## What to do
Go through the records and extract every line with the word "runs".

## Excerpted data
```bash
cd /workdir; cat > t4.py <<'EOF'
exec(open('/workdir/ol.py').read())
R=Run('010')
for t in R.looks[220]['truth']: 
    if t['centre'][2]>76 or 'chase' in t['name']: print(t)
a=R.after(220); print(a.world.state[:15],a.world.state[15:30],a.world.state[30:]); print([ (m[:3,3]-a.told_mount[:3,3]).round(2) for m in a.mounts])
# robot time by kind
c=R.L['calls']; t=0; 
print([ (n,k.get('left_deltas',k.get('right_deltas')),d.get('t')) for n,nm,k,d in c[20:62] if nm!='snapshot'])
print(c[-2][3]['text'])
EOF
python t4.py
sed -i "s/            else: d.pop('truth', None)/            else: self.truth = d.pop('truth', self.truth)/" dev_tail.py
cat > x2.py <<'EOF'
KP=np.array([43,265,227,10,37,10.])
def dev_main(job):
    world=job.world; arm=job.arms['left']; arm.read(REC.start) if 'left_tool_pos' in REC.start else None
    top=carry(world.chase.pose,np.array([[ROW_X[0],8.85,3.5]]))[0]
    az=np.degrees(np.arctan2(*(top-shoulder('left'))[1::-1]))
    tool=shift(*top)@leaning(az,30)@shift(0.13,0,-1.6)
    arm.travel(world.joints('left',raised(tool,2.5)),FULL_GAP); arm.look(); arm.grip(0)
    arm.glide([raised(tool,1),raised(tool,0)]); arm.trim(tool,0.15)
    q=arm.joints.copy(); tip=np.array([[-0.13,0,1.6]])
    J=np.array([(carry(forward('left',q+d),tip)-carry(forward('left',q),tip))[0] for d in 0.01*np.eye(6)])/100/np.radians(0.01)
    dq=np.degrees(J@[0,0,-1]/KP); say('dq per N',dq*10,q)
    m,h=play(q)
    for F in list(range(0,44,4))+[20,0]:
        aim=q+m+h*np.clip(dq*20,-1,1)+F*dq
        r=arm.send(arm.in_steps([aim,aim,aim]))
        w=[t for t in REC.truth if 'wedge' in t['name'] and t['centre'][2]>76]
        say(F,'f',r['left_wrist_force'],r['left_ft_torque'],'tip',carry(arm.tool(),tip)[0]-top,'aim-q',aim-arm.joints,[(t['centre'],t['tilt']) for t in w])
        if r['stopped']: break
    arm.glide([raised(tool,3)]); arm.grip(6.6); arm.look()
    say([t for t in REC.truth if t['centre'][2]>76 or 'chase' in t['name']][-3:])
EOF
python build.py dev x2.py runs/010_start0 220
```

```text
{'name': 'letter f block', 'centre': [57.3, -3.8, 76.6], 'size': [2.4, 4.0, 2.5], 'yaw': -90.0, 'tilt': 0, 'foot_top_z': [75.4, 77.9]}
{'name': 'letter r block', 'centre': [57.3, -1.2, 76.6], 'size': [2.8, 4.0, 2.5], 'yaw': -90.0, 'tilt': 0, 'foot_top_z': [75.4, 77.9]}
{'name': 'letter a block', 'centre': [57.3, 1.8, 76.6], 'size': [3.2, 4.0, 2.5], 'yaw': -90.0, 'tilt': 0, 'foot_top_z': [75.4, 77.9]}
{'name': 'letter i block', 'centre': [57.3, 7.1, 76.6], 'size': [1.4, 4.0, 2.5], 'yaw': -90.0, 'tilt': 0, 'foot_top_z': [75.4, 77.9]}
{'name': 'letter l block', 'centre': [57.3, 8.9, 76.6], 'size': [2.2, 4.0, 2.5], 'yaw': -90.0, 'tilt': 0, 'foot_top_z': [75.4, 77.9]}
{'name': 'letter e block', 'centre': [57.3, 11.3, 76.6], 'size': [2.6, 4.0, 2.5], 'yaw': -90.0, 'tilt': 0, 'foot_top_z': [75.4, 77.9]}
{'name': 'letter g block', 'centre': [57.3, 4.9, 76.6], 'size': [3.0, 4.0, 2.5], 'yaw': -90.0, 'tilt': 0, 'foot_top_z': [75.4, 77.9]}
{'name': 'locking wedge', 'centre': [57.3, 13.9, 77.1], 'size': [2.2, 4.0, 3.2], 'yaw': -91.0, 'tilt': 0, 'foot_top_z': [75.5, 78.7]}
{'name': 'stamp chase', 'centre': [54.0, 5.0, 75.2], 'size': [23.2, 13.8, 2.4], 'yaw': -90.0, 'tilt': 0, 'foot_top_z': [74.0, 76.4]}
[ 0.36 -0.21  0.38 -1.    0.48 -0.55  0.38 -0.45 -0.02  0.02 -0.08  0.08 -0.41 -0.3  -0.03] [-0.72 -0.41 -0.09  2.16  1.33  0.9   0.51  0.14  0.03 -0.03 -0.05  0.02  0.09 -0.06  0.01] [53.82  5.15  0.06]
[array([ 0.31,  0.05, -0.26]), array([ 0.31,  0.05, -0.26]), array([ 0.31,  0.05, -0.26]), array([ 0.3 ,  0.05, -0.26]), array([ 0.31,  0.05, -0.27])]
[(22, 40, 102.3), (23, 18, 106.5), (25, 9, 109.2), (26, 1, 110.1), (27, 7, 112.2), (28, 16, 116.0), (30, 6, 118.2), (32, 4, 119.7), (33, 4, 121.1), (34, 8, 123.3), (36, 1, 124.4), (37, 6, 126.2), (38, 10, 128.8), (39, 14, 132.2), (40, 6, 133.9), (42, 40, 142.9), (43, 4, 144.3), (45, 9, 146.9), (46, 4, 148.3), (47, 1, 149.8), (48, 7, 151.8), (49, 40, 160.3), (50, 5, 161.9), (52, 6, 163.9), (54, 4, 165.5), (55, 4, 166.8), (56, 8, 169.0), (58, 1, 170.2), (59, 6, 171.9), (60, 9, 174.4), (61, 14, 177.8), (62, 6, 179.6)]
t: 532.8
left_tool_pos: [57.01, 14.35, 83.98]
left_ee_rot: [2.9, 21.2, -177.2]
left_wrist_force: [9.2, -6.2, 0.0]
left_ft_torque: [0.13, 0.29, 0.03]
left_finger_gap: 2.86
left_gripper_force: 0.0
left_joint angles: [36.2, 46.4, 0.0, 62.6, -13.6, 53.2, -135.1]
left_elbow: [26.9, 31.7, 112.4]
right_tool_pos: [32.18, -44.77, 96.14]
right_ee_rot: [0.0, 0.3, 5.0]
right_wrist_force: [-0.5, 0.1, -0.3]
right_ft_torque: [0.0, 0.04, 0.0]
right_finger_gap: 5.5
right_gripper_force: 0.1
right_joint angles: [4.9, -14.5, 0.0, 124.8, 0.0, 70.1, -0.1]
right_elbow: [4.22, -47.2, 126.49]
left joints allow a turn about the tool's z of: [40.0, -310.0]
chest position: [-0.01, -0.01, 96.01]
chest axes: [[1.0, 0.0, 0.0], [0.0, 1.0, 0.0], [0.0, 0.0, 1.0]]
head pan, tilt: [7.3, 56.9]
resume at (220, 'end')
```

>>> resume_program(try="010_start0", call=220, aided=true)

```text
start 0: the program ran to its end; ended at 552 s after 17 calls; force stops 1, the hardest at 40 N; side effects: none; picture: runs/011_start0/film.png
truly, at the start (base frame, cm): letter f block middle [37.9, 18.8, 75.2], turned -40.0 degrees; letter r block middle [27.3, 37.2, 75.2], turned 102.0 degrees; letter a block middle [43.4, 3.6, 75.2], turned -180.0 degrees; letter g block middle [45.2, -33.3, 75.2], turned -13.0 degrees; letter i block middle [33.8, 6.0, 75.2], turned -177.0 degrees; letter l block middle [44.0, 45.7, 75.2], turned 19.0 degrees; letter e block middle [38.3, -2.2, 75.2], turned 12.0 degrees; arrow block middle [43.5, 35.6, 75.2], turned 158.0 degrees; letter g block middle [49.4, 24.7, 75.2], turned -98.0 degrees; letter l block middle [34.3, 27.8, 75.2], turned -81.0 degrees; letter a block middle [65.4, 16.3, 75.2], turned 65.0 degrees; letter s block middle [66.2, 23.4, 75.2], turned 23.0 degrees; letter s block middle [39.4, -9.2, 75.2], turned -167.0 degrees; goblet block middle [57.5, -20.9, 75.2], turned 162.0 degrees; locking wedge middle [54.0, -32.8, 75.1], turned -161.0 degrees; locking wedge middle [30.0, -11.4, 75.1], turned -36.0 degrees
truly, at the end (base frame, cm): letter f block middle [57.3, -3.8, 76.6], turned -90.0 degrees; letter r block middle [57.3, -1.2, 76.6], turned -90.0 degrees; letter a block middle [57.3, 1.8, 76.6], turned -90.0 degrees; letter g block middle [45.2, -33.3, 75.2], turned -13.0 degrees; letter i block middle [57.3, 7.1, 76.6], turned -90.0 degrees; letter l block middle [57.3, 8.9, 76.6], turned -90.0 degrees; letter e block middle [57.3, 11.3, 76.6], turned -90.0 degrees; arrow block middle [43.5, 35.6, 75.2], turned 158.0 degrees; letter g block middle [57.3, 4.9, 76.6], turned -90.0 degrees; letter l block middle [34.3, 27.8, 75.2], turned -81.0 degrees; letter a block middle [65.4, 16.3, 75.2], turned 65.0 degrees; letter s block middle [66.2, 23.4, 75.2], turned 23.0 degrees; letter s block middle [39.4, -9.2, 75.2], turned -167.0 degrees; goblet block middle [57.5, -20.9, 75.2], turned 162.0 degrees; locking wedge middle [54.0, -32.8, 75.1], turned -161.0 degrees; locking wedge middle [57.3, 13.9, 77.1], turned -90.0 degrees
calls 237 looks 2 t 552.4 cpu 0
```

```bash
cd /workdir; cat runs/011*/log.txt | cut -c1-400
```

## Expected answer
python build.py dev x2.py runs/010_start0 220
start 0: the program ran to its end; ended at 552 s after 17 calls; force stops 1, the hardest at 40 N; side effects: none; picture: runs/011_start0/film.png
cd /workdir; cat runs/011*/log.txt | cut -c1-400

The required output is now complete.